熱性けいれん(熱性発作)に解熱薬を使う?使わない?
■ 熱性けいれんは、5歳までの子どもに2~5%の割合で起こるとされており、日本人ではさらに多いと考えられています。
■ 一度起きると同じ発熱中に14.8%の確率で繰り返し起こり、2年以内には約30%が再発することが知られています。
■ 日本のガイドラインでは、重症度の高い熱性けいれんにはジアゼパム(っダイアップ)を予防的に使うことが認められており、安全性と効果を示す研究もあります。
■ また、発作は高い熱と関係があるため、解熱薬がよく使われています。
■ 解熱後に急に熱が上昇するときに熱性けいれんを起こしやすくなるという考え方もありますが、最近、日本で実施されたランダム化比較試験では、そのリスクはむしろ下がることが示されました。
■ ただし、解熱薬が熱性けいれんの再発を本当に防ぐかどうかは、研究によって結果が分かれています。

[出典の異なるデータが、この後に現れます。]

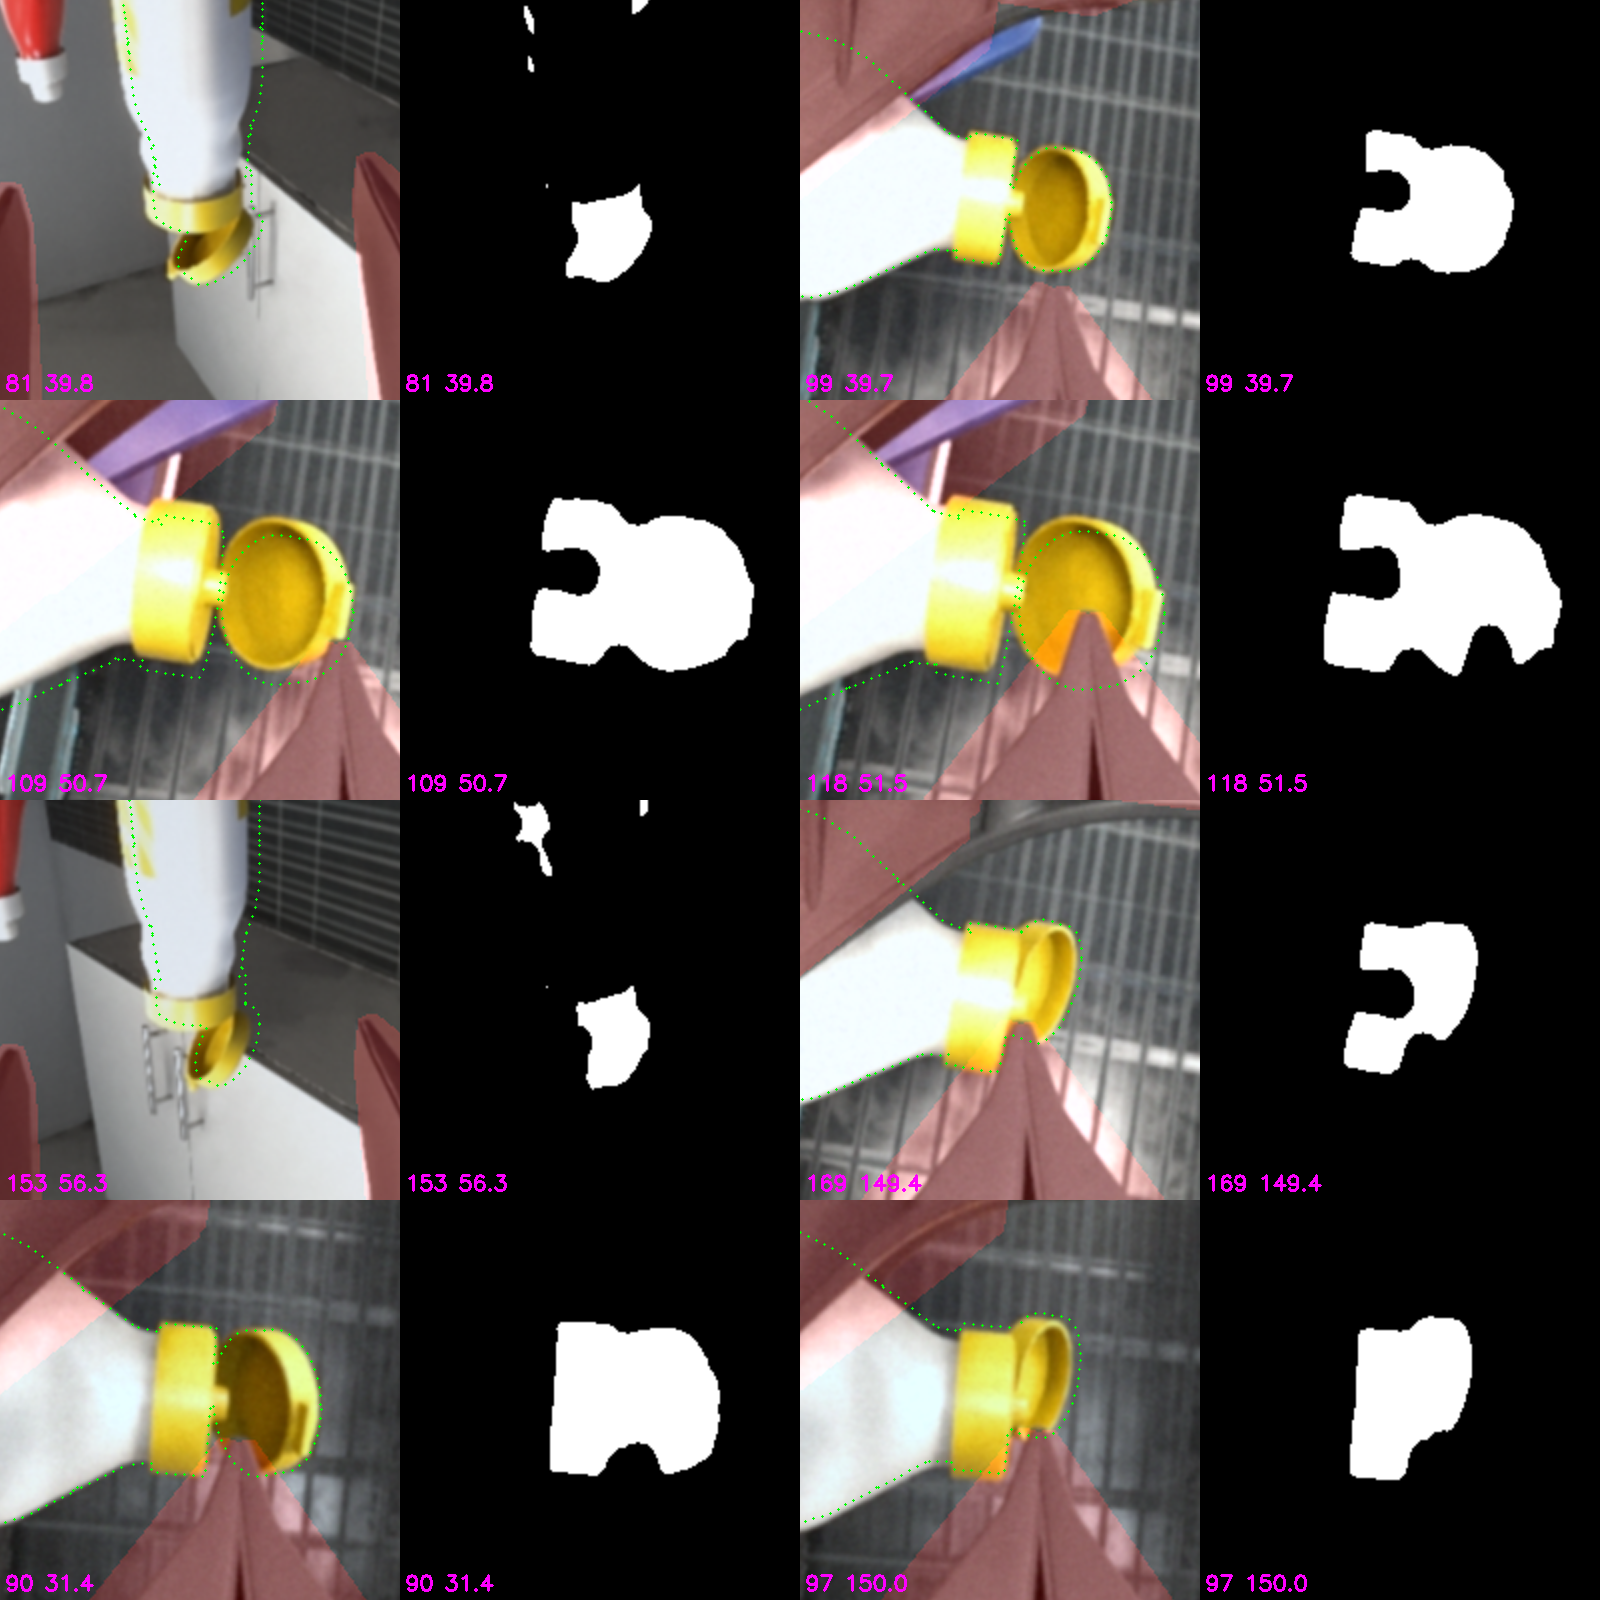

■ そこで、熱性けいれんの際の解熱薬が、熱性けいれんを再燃させやすくするのか、その逆なのかをメタアナリシスで検討されました。
※ 最新のガイドラインでは、発熱時の解熱薬使用が熱性けいれん再発を予防できるとする工ビデンスはなく、再発予防のための使用は推奨されない(解熱薬使用後の熱の再上昇による熱性けいれん再発の エビデンスはない。また、発熱による患者の苦痛や不快感を軽減し,全身状態の改善を図り、家族の不安を緩和するために解熱薬を投与することはほかの発熱性疾患と同様に行ってよい) 、とされています。様子を見ながら解熱薬を使いましょうという意味ですね。
Hashimoto R, Suto M, Tsuji M, Sasaki H, Takehara K, Ishiguro A, et al. Use of antipyretics for preventing febrile seizure recurrence in children: a systematic review and meta-analysis. Eur J Pediatr 2021; 180:987-97.
生後60か月までの熱性けいれんと診断された小児1503名(4か月~4歳)を対象とし、8つの研究(RCT 6件、非RCT 2件)において解熱薬投与による介入を行った。
背景
■ 小児の熱性けいれん再発を予防するための解熱薬の有効性は、最近の研究で報告されており、その結果は従来のエビデンスを覆す可能性がある。
目的
■ 解熱薬による熱性けいれん再発予防効果について、投与のタイミングに着目して系統的に検討した。
方法
■ Medline、Embase、Cochrane Central Register of Controlled Trialsのデータベースを検索し、熱性けいれんと診断された生後60か月までの小児を対象とした、解熱薬による治療を行った無作為化および準無作為化試験、並びに前向き非無作為化研究を抽出した。
■ 8つの研究からデータを抽出した。
結果
■ 同一発熱エピソード内での熱性けいれん再発を解熱薬が予防したと報告したのは1つの研究のみであり、アセトアミノフェン群では9.1%、対照群では23.5%であった(p < 0.01)。
■ 別の発熱エピソードにおいて解熱薬が熱性けいれん再発を予防する有効性を示す根拠は、4つの研究では示されず、2つの無作為化比較試験のオッズ比は0.92(95%信頼区間, 0.57-1.48)であった。
結論
■ 本レビューは、同一発熱エピソード内での熱性けいれん再発を防ぐ目的で解熱薬を使用することを支持する根拠はきわめて限定的であり、遠隔した発熱エピソードでの使用を支持する根拠は得られなかったことを示す。
■ 解熱薬の効果が投与タイミングに基づくかどうかをさらに明らかにするためには、新たな研究が必要である。
論文のまとめ
✅️ 同一の発熱エピソード内での熱性けいれん再発において、アセトアミノフェン投与群で9.1%、対照群で23.5%と有意な予防効果が認められた(p < 0.01)。
【簡単な解説】 熱が出ている間に、アセトアミノフェンなどの解熱薬を使うと、何も使わない場合と比べて、もう一度けいれんを起こす確率が約3分の1に減ることがわかった。
✅️ 別の発熱エピソードにおける熱性けいれんの再発予防効果については、2つの無作為化比較試験のメタアナリシスでオッズ比0.92(95%信頼区間0.57-1.48)と有意な予防効果は認められなかった。
【簡単な解説】 次に熱が出たときのけいれんを予防するために解熱薬を使っても、効果がみとめられなかった。